Count decisions, not blessings.
Time to own everything.
Everyone has had conversations like this:
“Wow, you look so well rested! What’s your secret?”
“I make sure I get eight hours sleep a night.”
“You’re so lucky! Oh, to be young and have no kids/a remote job/free time.”
Just once, I’d like to reply, “Yeah, it’s awesome!”
But that would probably lose me a few friends.
We’re not supposed to be happy about being happy in these modern times. To be happy about our own happiness (or even just about things working out) implies that we look down on the other saps that didn’t make our same decisions.
Instead, we’re supposed to externalize our happiness. We’re “blessed” to have the jobs we do, free time available to us, the kind and considerate partner, etc.. It’s all just such a blessing. We should be so grateful!
I have a problem with being grateful, and it’s this: To call something a blessing is to deny yourself of any agency in achieving your own happiness.
Why conscript something as important as happiness to an abstract gift? I have PMDD; if happiness was something given to me by something as abstract as the universe I’d be rolling a monthly deficit on the regular.
No one is born happy. We are born wailing into the world, freezing and pissed off that we were ripped away from the best home we’ve ever occupied. To say that happiness or “blessings” are given from on high is to deny reality.

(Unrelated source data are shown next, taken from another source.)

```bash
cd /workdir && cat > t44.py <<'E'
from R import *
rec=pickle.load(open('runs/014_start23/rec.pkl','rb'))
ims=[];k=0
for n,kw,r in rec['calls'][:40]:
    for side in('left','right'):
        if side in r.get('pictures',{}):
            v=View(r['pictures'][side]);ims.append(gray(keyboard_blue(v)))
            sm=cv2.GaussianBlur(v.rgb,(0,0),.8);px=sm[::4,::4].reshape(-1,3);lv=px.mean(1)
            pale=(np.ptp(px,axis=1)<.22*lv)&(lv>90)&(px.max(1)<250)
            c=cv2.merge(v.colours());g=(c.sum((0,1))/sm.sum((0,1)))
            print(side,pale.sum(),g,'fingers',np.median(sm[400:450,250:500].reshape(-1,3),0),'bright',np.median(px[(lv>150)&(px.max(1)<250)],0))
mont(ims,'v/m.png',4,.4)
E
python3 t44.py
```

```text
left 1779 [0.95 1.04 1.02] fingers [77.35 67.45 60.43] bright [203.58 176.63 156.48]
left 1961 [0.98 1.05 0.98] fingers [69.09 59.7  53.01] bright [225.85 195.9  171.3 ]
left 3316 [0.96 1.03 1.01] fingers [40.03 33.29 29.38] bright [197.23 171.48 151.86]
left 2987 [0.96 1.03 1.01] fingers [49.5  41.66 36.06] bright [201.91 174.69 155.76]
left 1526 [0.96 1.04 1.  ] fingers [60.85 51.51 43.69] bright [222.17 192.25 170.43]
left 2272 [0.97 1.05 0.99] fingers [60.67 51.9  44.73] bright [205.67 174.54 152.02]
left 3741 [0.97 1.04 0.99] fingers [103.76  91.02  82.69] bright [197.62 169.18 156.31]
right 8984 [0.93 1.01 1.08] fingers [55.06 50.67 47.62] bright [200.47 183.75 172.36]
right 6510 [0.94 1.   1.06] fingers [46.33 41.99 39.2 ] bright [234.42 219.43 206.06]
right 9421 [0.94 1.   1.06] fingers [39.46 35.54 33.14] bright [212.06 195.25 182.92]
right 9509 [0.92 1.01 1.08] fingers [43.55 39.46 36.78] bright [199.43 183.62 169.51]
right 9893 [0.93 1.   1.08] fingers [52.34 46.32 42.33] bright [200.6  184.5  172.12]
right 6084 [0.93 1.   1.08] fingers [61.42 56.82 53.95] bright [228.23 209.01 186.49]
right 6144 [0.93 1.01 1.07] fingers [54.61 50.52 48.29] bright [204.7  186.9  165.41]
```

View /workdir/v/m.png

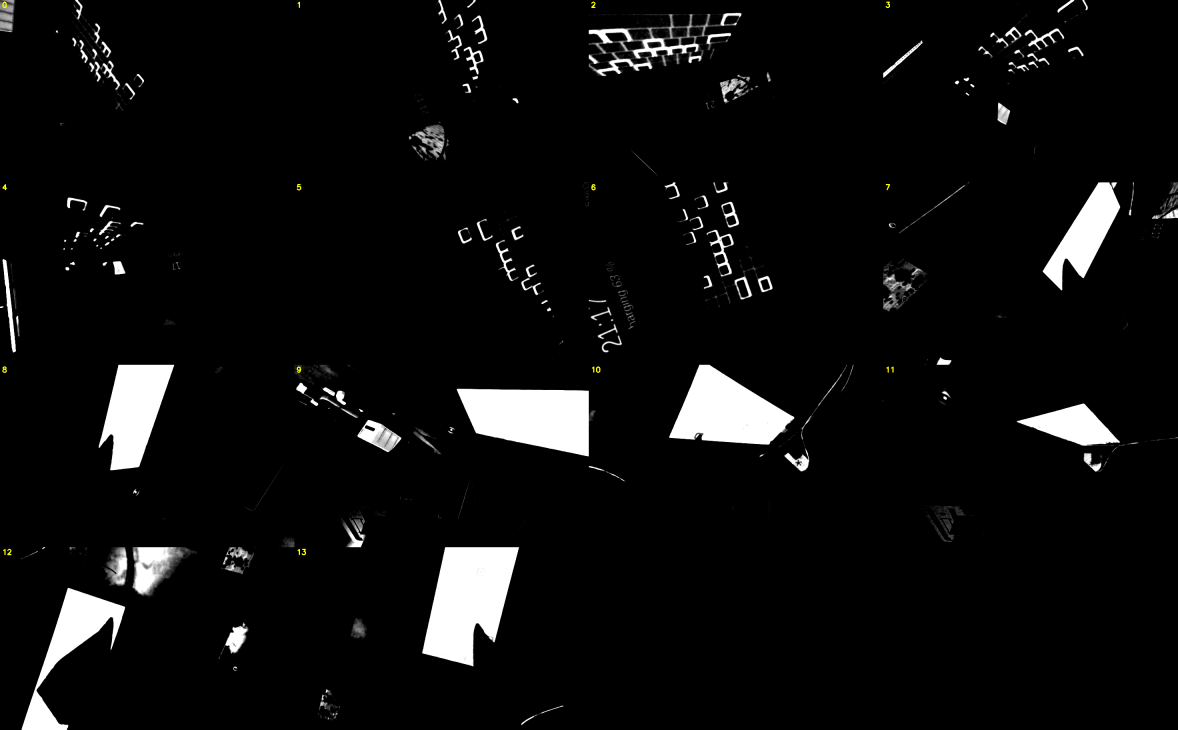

Yes, people are given advantages in life. Some people are born white, male, rich, with rare beauty, or in a liberated nation. They are advantages. Not blessings.
To call advantages in life “blessings” reeks of prosperity gospel and I am not fucking here for that. You are not blessed by God, capitalism or the ghost of Steve Jobs for being born advantaged.
The word for this is “lucky.” That sounds much more arbitrary than being blessed, doesn’t it? That’s on purpose.
If happiness is something that’s given through an abstract system of blessings, then we have a lot of explaining to do to people with depression. Or people born into poverty. Or people stuck in dangerous situations and have no idea how to get out.
If you’re in a great place in life right now, look back at all your past decisions that led you there. That will give you much more information on how to be more successful in the future. It will also drastically lower your capacity to be a hater.
People are not “blessed” to have a great romantic partner. They were lucky to meet them and made the decision themselves to pursue and/or be good to that person. Presumably, they’re also making the decision to not fuck up that relationship.
A good job is not a blessing. Even if someone got through the door because of a good family name or a contact, they still have to do that job. And if they suck, they will get fired. If they don’t, they’ll suffer in some other way (even if it’s through formal complaints from their underlings about how much they’re a pain in the ass).
Some people just succeed against all odds. It can seem like pure luck or “blessings” from Anubis or Buddha. That feeling is perfectly understandable.
But to think this way takes away one’s agency to make things better in their own life. I can’t be jealous of the success that the fabulous Dr. Tara Isabella Burton has enjoyed, as much as I would like to on my worst days. I had the choice to go to grad school and my response was “hell no” multiple times. I had the opportunity to pitch outlets I considered shady and I said no.
Yes, Dr. Burton likely has advantages I never will have. But she also made the decisions I wasn’t willing to make. I can’t ignore that fact. It disrespects us both.
If I’m struck down by breast cancer in the next year, I won’t blame myself. Nor would I blame anyone who’s ever suffered ass-ripping bad luck. It’s not their fault.
But if that person decides to get second opinions, follows their doctor’s advice, asks for help when they need it, and doesn’t futz around with support organizations that they don’t believe in, that person’s allowed to call it as they see it. They’re doing everything they can to better their help. They deserve all the credit they’ve earned if they get better thanks to those decisions.
Decisions give us data. If I’m happy with my partner, my skin, my health, etc. and determine what steps led me along to my state of satisfaction.
Decisions help us cope with a random universe. No one has any interest in our own happiness except us, at least not as much.
Stop pretending that the credit belongs to anyone but you.